The Australia-PNG agreement allocates the primary taxing right to the country in which the services are performed; If PNG levies no taxes, Australia’s worldwide taxation rights remain and the foreign tax credit mechanism is reduced to a formality.
Players who actually give up residence, such as those who move their families to PNG for the year, will benefit from this. Players who fly home in the off-season, maintaining properties in Sydney and training in Australia, may find themselves taxpayers nowhere where they want to be. Unless the federal government changes previously prescribed laws.
The tax exemptions offered constitute an unfair advantage; because the structure is set at the highest marginal rate rather than the actual non-pecuniary cost of relocation; and because it covers the entire list, not just those for whom Port Moresby presents a real disadvantage. The exemption is used as a carrot to persuade people who would not normally choose to live in the country. And you and I are kicking the can for it.

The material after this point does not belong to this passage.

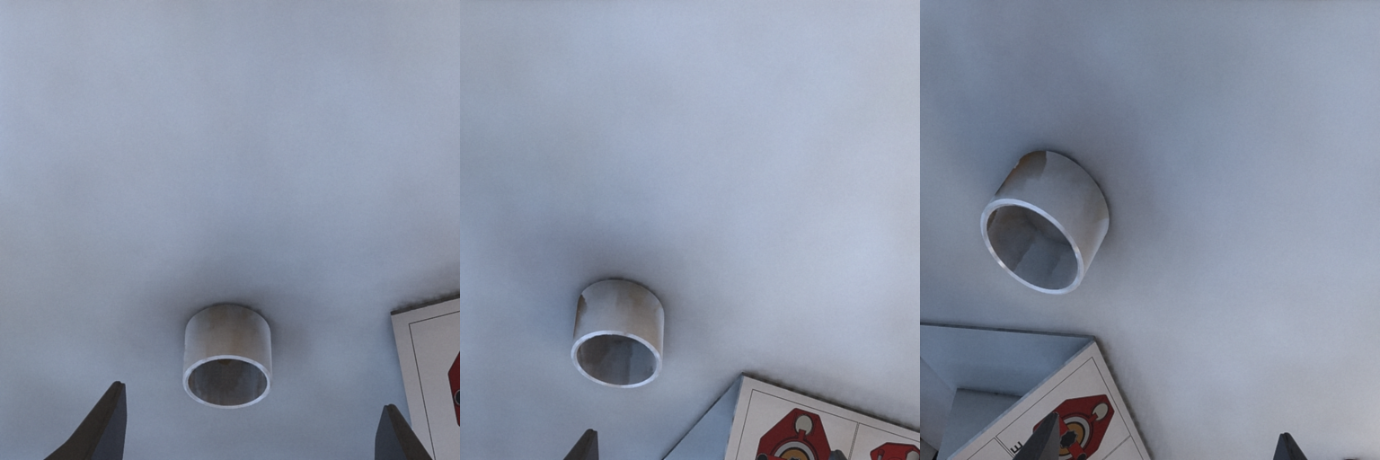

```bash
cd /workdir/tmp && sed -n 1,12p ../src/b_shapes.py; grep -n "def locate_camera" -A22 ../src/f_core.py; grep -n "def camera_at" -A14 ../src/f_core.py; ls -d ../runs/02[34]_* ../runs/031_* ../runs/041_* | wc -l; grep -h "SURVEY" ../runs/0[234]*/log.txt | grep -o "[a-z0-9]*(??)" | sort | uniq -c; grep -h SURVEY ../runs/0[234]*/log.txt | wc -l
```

It is also unfair because it operates outside any formal cap mechanism and therefore integrity disciplines.
All comparable foreign regimes – Spain’s, Italy’s and the AFL’s – have either been disbanded, restricted or now stand as a cautionary tale.
The reality of Port Moresby may justify this allowance. This does not justify effectively removing the salary cap for a team dressed in foreign policy language and regional unification iconography.
The cover is a fig leaf only as long as the leaf is still attached to the tree.